Figure 4.10: Obtaining the type of a value

A textual representation of the type of the procedure is then displayed in a window attached to the procedure window as shown in Figure 4.11:

Figure 4.11: Browser display of a procedure type

The programmer now selects the location containing the procedure. This is done by highlighting the procedure entry in the environment window using mouse button 1, with the result as shown in Figure 4.12. The root environment and type representation windows have been omitted for brevity.

Figure 4.12: Browser display of an environment location

Locations in structures, abstract data types and vectors can also be selected in a similar way. The programmer now presses the link button in the editor window to link the selected location into the hyper-program at the position of the insertion point. A button denoting the location appears in the hyper-program as shown in Figure 4.13:

Figure 4.13: Location linked into a hyper-program

A similar method is used to link the appropriate picture into the hyper-program. The programmer selects the shark entry from the environment to display a representation of the picture. In this case it is the value itself rather than the environment location that is selected. The programmer indicates this by highlighting the picture window rather than the environment location. Figure 4.14 shows the display after the picture has been linked into the hyper-program:

Figure 4.14: Value linked into a hyper-program

The buttons embedded in this hyper-program are labelled with the identifiers from their environment entries. The identifiers are not significant to the meaning of the hyper-program and can be changed without affecting the program. They are used only as an aid to legibility. In some cases the system will not be able to find an appropriate label for a button, for example when the environment window pointing to the representation of the value bound in has been removed from the display. In such cases the label will be blank initially. To change the label on an embedded button the programmer presses it using mouse button 2. A dialogue then prompts for the new label.

The final stage in composing the hyper-program is to link in the procedure argument type. To do this the programmer highlights an existing value of the required type, accessed from the fishPics environment with the name fishTransformer. The programmer then selects show type from the background menu, highlights the resulting type window, and presses link in the hyper-program window. This sequence of actions results in the insertion of a button to represent the type. Figure 4.15 shows the situation before the link button is pressed.

Figure 4.15: Linking a type into a hyper-program

The programmer then gives the type button a name T, to make the program easier to read, and presses evaluate to compile and execute the hyper-program.
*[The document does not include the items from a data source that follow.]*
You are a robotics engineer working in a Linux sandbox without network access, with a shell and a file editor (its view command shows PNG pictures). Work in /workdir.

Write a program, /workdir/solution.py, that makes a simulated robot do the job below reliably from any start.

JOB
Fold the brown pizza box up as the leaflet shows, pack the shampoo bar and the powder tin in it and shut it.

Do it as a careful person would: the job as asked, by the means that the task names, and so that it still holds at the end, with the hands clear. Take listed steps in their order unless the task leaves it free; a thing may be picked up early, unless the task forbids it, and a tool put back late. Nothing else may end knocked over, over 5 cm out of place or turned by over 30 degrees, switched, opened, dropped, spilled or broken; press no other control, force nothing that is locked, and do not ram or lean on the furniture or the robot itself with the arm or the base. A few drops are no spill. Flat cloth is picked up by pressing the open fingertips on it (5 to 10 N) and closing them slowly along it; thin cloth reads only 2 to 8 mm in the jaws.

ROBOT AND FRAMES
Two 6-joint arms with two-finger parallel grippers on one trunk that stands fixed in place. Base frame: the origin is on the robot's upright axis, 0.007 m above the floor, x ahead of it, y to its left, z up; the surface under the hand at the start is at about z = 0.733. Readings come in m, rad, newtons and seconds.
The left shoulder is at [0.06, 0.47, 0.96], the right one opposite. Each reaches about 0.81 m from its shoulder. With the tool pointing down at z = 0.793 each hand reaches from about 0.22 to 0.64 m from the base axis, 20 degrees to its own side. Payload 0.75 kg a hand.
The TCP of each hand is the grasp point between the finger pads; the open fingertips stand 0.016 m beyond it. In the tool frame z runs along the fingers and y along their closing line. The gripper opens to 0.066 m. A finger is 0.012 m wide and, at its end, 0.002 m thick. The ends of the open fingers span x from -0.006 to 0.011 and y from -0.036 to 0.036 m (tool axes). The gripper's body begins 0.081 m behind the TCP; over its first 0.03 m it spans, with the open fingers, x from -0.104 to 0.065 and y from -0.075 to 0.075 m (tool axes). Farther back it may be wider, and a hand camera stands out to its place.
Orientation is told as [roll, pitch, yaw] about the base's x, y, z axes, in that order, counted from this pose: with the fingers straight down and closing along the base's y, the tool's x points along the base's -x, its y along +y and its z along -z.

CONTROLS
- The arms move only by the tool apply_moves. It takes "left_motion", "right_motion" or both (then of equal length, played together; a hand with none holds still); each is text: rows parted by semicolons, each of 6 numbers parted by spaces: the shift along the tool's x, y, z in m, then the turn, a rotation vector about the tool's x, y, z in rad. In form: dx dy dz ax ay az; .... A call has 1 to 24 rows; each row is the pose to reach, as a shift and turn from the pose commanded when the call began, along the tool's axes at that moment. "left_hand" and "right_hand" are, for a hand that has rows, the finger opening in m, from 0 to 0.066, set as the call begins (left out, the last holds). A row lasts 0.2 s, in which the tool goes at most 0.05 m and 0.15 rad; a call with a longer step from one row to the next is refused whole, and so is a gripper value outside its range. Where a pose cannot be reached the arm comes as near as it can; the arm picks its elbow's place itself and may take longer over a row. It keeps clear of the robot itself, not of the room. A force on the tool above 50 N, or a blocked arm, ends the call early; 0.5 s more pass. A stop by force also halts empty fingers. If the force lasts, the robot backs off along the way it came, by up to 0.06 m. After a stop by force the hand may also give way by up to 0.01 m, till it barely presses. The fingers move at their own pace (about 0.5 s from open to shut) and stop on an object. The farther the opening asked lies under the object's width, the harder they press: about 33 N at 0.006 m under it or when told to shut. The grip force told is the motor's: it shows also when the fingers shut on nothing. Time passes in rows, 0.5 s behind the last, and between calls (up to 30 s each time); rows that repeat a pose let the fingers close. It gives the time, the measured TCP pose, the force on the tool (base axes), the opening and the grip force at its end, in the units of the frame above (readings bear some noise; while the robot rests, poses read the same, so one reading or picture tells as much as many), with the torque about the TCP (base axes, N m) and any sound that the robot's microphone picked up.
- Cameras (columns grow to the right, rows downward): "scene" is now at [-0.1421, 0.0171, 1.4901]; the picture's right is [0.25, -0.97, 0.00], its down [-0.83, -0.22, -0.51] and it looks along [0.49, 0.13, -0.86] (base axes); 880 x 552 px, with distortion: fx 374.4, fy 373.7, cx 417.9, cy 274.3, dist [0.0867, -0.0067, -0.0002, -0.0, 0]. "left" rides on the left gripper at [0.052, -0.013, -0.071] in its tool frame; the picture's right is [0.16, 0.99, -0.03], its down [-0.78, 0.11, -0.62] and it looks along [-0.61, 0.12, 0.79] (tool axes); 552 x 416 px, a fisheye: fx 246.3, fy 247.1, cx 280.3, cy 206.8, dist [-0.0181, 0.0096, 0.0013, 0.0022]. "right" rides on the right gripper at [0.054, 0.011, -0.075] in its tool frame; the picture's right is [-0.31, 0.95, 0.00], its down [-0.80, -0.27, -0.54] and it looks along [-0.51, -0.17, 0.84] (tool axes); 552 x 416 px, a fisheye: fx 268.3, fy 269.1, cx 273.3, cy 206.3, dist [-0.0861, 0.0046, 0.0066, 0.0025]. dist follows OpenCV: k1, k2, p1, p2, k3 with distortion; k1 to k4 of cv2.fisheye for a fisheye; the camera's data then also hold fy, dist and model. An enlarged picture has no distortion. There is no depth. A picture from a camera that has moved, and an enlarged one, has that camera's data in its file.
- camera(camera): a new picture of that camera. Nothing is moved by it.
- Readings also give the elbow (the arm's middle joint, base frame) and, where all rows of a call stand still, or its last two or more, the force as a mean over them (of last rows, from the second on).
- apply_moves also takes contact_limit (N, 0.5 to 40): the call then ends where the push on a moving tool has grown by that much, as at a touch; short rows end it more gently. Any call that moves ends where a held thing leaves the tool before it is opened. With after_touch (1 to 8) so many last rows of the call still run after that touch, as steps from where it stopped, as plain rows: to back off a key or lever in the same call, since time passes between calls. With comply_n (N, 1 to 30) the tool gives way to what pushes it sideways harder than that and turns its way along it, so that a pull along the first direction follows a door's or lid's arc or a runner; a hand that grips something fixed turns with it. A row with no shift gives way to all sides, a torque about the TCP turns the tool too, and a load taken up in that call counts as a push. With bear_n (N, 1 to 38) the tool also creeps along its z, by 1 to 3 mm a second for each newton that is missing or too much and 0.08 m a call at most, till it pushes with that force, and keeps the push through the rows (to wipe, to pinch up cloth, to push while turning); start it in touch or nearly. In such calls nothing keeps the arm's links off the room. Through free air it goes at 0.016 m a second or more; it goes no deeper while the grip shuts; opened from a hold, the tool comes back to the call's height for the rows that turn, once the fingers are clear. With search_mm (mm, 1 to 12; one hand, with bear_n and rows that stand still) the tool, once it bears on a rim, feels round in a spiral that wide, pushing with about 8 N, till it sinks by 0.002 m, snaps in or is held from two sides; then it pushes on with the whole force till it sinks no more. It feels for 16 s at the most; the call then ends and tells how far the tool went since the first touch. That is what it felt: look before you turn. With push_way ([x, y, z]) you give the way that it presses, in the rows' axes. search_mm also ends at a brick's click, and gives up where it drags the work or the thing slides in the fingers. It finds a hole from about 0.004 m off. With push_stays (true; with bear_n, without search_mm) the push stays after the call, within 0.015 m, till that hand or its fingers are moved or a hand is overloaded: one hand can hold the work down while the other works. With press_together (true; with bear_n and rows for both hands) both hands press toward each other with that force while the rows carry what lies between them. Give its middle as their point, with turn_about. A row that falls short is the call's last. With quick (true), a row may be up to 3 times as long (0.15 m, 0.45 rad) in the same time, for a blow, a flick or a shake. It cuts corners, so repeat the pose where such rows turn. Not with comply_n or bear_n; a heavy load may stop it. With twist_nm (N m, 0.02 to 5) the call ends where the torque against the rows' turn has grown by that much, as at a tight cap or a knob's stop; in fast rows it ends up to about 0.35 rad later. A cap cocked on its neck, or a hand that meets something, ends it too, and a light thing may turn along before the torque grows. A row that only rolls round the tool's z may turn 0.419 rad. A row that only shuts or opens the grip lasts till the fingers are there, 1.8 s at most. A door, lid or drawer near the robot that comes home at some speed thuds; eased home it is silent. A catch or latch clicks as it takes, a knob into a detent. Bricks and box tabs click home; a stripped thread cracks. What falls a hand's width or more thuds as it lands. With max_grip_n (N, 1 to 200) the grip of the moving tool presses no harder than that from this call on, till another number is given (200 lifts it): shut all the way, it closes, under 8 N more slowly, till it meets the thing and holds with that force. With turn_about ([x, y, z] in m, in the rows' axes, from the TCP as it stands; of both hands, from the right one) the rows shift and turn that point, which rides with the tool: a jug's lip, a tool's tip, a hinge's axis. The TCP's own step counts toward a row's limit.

The result of execution in this case is a new procedure value, a representation of which is automatically displayed by the browser as shown in Figure 4.16:

The new procedure value is now available for linking into other hyper-programs. This is another example of an ‘anonymous’ value: the system does not supply an initial label for any button denoting the value since there is no identifier associated with it. The procedure value has the hyper-program source code bound into it; this can be recalled later for examination and editing.

The programmer can now construct other hyper-programs that call the procedure. Alternatively the hyper-program might simply be made persistent for later use. Figure 4.17 shows a hyper-program that will link the new procedure into the persistent store. The button in the program denotes the procedure.

Figure 4.17: Making a value persistent

The linking requirements with respect to the procedure and its components have been met. Because the picture value has been linked into the original hyper-program, and consequently into the closure of drawShark, the procedure will be unaffected by any subsequent update of the environment location containing the picture, or by the location being dropped from the environment. The location of displayFish has been linked, so dropping the location from the environment will not affect drawShark, but an update of the location will result in the new value being used inside drawShark.